Thank you so much for your comforting words. Being a caretaker is very stressful. I now have bells palsy which started yesterday. My left eye won't shut and the right side of my bottom lip is drooping. I have had it before and I recognized the signs. I went to the doctors today and she gave me prednisone. I am just waiting for them to call when they are ready. She also gave me more xanax, thank God. I only take a half of one to help me sleep. Bells palsy is caused by stress among other things. The hospice nurse did come today and explained to Joe what they will be doing. Of course, he lied about some things and I corrected him and he told me to shut up. She asked him why he had no oxycodone left. I told her that I only gave him his 4 a day according to the directions. He looked at her and said that he snuck them when I wasn't around. She said that they would be filling his pills in a pill holder and they would be monitoring them. She said you have to take them as described so we know if they are working for you, If not,we will give you something stronger. I thought to myself that was the wrong thing to say. I can just hear him tellng them that they aren't working and he needs stronger pills. When the nurse and I walked into the kitchen, I told her he was an addict. I don't want him to suffer from pain, but I don't want him abusing them either. If there comes a time when he is really in bad pain, there may be no meds that will help because he has built up such a tolerance. Well, it is in God's hands. I pray for the strength and patience I need to deal with him.

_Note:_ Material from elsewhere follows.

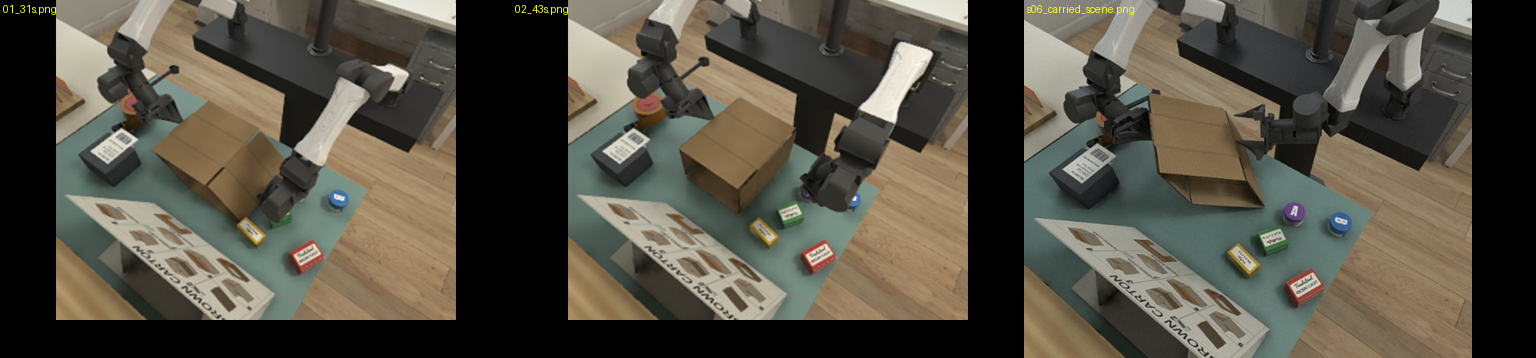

Thank you so much for your post. I’m truly sorry for what your husband and you are going through. My prayers are for your family. I can understand why he stopped. I don’t know what your state laws are or what your beliefs are, but, the only thing that has helped me with nausea and lack of interest in food and drink is medical cannabis in the form of gummies or drops. I can’t smoke pot because it makes me cough so bad. I haven’t been a person to use cannabis but the cancer center I went to plus other people suggested it. I don’t believe I would be alive today without it.
The medicine in the immunotherapy is a combination of the “medicine” they tell you about plus one of three others. Both are “chemo”. I know Hollis Cancer center in Lakeland,FL, don’t tell you this. The main medicine of immunotherapy is also chemo which they never told me. You can find this info by researching on this site.
I had 12 chemo treatments and 30-33 radiation treatments and if I knew then what I know now (which I asked over and over), I wouldn’t go through any treatment.
I hope you check out or even research on the cannabis; THC 10 mg is what helps me with the nausea and not able to eat. The CBD helps with pain. It will depend on your husband on the amount he would need and how often.
Hospice wouldn’t help me because I didn’t have a DNR.
God bless, Frandy
PS…
Please try him on the THC smoke, gummies or drops; you have nothing to lose. I was on 3 different anti-nausea meds that didn’t help. Shouldn’t Hospice be giving him anti-nausea medication through an IV or will they do that?